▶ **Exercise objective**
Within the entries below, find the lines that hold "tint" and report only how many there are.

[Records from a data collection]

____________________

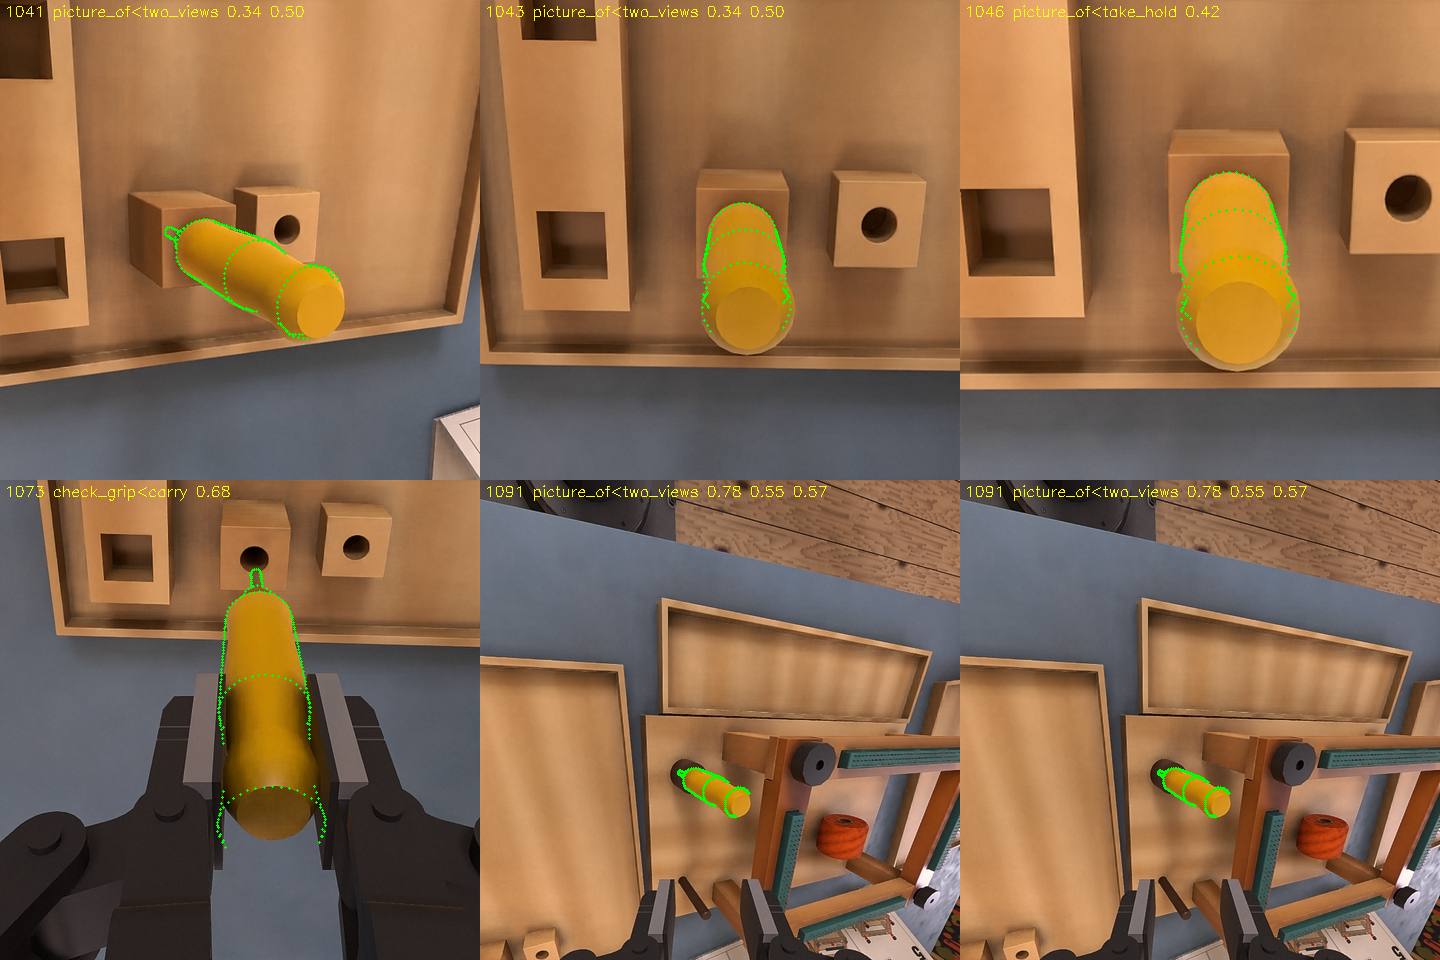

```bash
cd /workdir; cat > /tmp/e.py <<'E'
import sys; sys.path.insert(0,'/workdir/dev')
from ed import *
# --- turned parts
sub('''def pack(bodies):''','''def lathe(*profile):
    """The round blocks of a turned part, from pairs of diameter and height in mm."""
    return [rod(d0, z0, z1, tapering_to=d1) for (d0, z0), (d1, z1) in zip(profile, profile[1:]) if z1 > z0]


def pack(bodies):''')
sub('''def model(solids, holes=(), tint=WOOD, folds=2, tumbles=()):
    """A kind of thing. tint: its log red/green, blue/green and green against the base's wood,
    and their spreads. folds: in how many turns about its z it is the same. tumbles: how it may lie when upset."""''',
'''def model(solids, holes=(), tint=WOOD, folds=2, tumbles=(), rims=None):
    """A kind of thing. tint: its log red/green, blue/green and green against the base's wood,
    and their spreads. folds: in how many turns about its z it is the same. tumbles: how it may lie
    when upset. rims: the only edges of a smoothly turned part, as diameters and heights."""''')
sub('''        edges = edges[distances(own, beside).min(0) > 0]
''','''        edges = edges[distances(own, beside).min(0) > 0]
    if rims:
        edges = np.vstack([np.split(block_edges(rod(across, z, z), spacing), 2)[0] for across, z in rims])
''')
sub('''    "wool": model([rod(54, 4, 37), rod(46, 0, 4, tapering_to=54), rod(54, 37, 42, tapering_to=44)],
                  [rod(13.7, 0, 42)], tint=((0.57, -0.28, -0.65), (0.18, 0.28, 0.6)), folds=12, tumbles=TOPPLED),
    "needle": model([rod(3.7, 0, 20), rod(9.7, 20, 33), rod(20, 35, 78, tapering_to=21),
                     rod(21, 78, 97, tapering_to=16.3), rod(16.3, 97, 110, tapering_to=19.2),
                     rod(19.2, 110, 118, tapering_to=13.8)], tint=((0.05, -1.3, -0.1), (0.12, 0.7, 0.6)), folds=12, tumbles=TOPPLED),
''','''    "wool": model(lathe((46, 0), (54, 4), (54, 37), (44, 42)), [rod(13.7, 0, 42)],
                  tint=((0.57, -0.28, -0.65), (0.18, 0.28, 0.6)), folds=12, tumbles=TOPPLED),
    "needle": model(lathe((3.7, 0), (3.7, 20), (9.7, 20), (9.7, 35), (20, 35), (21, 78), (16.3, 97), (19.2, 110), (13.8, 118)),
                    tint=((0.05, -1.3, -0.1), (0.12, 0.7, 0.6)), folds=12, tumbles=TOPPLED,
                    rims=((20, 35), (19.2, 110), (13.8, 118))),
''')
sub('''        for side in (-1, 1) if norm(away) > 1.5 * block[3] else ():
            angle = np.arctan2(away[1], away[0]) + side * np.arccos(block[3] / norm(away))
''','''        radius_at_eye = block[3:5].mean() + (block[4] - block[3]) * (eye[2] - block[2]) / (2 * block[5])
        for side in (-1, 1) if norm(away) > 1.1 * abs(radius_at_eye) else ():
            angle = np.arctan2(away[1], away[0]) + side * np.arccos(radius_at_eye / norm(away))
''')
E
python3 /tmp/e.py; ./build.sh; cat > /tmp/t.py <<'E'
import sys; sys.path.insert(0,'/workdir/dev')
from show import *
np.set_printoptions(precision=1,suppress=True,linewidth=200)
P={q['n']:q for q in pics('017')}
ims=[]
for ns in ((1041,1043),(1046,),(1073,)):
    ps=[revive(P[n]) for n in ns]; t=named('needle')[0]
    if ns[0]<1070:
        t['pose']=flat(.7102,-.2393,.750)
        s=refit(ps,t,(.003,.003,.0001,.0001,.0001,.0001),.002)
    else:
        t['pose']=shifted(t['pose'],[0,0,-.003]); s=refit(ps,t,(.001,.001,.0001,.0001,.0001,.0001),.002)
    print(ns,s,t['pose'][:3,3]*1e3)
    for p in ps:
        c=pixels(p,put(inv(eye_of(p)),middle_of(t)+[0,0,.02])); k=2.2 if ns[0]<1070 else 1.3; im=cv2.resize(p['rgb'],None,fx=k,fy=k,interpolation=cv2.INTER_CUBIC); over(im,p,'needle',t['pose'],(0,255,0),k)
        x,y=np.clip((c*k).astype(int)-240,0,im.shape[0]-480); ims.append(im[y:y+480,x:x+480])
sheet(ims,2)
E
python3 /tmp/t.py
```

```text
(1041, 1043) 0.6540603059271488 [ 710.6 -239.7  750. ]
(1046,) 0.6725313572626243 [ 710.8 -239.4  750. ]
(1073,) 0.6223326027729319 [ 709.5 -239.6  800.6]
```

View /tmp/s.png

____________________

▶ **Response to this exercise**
8